My mistake! I didn't realize along with the rate change in post 9, the C Unit definition changed from 12' to 14'. Please quit with that "all in" crap! Sorry to unload on you. I believe this is the first time I've seen you use this term, but I'm sick of that term. It is way over used here and confusing. This isn't some televised poker tournament. The rates I quoted are the base rates per mile, that were charged to the customer, excluding f.s.c. and any other charges like lift gate, inside delivery, detention, etc.
 

jelliott

Veteran Expediter
Motor Carrier Executive
US Army
Well I think everyone has a tighter margin. Carriers today often pay 10% more than that rate, they are collecting less, and their costs have gone up as well. I don't think anyone in transportation is on the winning end of this equation.
 

ATeam

Senior Member
Retired Expediter
The rates I quoted are the base rates per mile, that were charged to the customer, excluding f.s.c. and any other charges like lift gate, inside delivery, detention, etc.

We can do an apples-to-apples comparison off your chart if we assume that a hypothetical load had no accessorials. I was under the impression that no fuel surchages were paid in 1997 because fuel costs were not the issue they are today.

I did my comparisson including fuel surcharge in the present and assuming there was no fuel surcharge in 1997. If there was a fuel surcharge in 1997, that would change the comparisson such that rates paid then may very well be higher than rates paid now.
 

ATeam

Senior Member
Retired Expediter
Well I think everyone has a tighter margin. Carriers today often pay 10% more than that rate, they are collecting less, and their costs have gone up as well. I don't think anyone in transportation is on the winning end of this equation.

My comment about carriers was driven by earnings reports posted by big, publicly-held companies in which strong profits are stated in recent quarters.
 

Moot

Veteran Expediter
Owner/Operator
I was under the impression that no fuel surchages were paid in 1997 because fuel costs were not the issue they are today.

Con-Way Now had no fuel surcharge program in place in 1997. Sometime shortly after the turn of the century it was implemented along with the second rate increase. Con-Way's 3 LTL carriers had fuel surcharges as far back as the late 80's or early 90's as did most LTL carriers.

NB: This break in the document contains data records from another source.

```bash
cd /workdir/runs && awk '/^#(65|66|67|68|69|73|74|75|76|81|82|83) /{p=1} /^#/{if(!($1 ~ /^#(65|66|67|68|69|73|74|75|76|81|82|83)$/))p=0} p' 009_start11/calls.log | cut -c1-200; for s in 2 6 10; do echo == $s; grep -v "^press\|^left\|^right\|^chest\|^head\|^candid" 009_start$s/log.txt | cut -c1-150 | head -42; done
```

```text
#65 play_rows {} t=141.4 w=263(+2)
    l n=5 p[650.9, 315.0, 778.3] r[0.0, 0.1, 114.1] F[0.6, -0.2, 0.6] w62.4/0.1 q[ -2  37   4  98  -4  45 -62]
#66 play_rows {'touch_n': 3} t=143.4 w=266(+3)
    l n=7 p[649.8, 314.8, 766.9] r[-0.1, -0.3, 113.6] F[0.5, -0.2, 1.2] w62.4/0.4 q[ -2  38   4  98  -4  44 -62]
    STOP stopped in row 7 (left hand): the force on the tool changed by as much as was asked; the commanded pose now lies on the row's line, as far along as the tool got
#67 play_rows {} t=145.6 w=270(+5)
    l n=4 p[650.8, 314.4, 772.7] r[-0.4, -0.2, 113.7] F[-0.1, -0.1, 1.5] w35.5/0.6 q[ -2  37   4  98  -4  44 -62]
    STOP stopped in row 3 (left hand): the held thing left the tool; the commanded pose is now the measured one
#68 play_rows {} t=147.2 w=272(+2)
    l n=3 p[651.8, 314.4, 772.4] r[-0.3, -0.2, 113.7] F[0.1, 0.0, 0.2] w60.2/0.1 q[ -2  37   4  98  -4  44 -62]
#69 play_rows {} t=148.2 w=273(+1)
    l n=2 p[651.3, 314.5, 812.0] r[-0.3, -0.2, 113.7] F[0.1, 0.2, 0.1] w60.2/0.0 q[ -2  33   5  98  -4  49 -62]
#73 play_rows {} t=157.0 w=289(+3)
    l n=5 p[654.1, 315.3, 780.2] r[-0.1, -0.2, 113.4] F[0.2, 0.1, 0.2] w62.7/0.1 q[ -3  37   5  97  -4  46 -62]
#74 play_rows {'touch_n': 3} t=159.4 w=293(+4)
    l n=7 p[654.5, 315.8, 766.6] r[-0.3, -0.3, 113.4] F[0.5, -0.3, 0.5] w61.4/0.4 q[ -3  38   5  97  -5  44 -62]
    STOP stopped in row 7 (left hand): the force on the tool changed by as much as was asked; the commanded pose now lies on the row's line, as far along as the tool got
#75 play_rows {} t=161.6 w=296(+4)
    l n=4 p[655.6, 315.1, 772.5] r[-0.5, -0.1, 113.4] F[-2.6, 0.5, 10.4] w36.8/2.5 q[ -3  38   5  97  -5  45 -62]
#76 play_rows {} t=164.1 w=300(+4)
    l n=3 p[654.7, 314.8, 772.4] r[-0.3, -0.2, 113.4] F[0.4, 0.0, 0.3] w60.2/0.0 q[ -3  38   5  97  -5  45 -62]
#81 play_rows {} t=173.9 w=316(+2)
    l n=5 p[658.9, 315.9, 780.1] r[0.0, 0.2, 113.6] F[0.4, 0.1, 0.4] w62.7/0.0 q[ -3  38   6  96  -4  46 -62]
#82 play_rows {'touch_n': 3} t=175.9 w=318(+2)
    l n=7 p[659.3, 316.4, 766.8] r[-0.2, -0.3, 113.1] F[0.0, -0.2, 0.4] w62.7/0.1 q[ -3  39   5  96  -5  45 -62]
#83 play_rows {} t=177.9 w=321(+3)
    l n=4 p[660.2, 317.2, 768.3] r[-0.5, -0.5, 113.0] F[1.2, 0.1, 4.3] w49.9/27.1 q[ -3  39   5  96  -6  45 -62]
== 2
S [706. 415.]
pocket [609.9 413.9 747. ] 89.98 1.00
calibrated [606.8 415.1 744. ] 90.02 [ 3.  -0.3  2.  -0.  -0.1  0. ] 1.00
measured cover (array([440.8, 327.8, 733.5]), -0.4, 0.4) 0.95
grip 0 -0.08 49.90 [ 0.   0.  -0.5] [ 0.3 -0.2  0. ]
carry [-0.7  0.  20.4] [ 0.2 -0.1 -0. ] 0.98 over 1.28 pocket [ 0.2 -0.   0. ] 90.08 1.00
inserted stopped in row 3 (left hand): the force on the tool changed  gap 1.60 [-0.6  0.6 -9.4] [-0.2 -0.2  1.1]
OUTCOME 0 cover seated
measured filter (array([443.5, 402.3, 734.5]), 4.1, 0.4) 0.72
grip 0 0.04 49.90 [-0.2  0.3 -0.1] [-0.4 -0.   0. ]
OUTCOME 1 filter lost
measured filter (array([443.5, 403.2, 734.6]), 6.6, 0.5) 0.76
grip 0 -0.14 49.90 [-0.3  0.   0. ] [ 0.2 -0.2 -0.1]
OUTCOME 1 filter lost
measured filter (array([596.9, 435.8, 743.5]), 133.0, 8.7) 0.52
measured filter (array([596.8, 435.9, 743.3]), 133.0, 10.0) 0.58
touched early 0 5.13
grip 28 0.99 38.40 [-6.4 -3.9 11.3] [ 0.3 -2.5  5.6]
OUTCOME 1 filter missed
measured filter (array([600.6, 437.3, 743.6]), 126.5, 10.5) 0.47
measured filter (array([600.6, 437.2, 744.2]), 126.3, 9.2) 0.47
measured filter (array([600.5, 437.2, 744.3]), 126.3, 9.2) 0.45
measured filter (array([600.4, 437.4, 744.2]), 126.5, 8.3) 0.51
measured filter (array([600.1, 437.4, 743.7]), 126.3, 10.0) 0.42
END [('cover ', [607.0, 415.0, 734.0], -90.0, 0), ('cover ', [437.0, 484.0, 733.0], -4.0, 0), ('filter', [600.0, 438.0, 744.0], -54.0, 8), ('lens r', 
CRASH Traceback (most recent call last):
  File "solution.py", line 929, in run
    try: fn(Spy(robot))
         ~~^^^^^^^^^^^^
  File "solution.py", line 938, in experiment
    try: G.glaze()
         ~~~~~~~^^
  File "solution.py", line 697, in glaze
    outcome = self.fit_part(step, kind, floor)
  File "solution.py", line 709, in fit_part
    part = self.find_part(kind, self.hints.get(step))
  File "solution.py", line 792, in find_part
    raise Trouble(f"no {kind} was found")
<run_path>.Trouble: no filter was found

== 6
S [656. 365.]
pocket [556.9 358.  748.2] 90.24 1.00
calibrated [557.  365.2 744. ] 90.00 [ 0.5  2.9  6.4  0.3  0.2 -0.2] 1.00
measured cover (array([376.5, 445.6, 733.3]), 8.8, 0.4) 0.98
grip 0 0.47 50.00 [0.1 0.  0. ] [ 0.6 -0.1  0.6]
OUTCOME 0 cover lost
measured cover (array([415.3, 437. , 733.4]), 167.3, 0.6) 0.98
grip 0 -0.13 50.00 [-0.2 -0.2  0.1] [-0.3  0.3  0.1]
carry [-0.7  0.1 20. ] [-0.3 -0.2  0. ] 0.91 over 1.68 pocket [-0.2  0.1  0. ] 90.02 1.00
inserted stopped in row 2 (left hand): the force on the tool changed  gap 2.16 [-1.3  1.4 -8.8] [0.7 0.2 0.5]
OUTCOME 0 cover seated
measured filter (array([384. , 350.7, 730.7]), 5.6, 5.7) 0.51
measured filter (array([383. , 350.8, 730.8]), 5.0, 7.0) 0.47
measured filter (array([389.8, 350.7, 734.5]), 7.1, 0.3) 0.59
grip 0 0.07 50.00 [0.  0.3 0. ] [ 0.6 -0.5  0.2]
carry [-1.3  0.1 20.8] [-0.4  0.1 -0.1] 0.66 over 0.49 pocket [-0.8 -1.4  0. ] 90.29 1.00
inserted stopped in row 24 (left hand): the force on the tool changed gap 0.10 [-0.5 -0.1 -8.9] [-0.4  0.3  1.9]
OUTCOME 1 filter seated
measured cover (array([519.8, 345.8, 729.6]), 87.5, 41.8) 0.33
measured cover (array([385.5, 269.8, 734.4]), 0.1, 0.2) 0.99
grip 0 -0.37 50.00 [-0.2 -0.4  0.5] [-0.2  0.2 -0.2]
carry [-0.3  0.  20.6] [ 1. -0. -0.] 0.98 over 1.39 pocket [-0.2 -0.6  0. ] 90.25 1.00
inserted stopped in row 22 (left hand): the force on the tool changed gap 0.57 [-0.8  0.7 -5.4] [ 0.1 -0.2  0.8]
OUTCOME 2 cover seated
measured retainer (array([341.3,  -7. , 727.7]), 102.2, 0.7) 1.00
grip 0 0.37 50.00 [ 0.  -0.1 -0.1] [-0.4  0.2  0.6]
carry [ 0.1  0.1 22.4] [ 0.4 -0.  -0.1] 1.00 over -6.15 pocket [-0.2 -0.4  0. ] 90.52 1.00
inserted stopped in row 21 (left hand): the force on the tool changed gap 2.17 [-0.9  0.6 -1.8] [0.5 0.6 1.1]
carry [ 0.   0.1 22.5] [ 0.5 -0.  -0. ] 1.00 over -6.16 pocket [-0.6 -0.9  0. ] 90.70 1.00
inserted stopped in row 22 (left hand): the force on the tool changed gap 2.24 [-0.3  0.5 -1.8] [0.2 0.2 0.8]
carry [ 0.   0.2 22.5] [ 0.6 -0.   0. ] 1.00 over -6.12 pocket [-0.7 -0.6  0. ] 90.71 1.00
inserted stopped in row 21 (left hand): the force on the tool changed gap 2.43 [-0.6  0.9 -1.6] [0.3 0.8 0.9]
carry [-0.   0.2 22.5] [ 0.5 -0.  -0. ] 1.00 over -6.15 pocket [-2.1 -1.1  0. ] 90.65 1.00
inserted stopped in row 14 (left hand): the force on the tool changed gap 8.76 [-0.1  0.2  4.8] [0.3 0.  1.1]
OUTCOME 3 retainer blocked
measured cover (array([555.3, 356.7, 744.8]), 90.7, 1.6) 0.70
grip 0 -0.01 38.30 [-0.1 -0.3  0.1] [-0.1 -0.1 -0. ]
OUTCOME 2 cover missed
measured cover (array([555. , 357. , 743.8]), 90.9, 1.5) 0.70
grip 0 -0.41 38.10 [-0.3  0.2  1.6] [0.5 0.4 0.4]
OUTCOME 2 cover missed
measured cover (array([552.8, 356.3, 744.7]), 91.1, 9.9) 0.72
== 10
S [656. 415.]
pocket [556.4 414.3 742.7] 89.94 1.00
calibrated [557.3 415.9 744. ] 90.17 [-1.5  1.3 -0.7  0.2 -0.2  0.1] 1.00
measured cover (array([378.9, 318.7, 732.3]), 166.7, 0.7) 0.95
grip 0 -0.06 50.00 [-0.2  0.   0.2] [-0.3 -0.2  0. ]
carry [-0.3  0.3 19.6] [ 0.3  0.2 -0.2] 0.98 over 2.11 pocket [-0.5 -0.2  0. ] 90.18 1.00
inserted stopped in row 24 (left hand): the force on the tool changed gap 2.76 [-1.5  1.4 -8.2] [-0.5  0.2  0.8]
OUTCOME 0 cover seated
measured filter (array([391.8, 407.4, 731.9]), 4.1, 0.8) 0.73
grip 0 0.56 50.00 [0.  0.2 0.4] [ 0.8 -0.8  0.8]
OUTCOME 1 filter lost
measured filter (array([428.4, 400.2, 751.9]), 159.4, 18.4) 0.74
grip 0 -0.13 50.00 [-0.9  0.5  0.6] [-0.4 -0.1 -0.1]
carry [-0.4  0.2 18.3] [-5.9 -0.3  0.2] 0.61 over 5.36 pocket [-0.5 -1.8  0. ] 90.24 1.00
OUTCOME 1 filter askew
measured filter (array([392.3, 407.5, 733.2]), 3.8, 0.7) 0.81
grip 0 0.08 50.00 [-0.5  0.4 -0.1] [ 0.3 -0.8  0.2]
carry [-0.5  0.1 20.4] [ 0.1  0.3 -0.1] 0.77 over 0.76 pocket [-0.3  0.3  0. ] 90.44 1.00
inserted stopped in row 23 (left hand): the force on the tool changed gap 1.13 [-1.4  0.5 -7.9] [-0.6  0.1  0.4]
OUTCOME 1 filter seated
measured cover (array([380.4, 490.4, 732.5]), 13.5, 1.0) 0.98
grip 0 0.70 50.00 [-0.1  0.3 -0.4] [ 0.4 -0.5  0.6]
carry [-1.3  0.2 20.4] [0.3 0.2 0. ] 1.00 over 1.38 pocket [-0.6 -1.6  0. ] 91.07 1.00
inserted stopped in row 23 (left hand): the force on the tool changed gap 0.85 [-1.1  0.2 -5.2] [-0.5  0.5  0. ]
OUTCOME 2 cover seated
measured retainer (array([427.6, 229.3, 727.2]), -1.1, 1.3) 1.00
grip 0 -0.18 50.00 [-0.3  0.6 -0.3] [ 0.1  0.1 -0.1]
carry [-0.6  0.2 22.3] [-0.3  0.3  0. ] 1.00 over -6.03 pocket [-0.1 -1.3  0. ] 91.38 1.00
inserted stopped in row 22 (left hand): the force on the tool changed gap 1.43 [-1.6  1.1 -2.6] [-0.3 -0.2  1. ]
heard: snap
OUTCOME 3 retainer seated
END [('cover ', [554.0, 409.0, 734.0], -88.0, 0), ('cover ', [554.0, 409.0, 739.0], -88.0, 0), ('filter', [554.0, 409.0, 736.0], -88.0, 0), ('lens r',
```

In 1997 I was making .96/mile on loads over 300 miles, more on the shorter loads and there was no fsc. Today my rate per mile is .77 and the current structured fsc is .26 or a grand total of $1.03/mile. Wow, .07/mile more over 15 years. I should stop whining. Unfortunately the cost of living is outpacing my raise.

In 2003 I was making $1.02/mile and getting an fsc that varied with the customer. Now I feel like crying!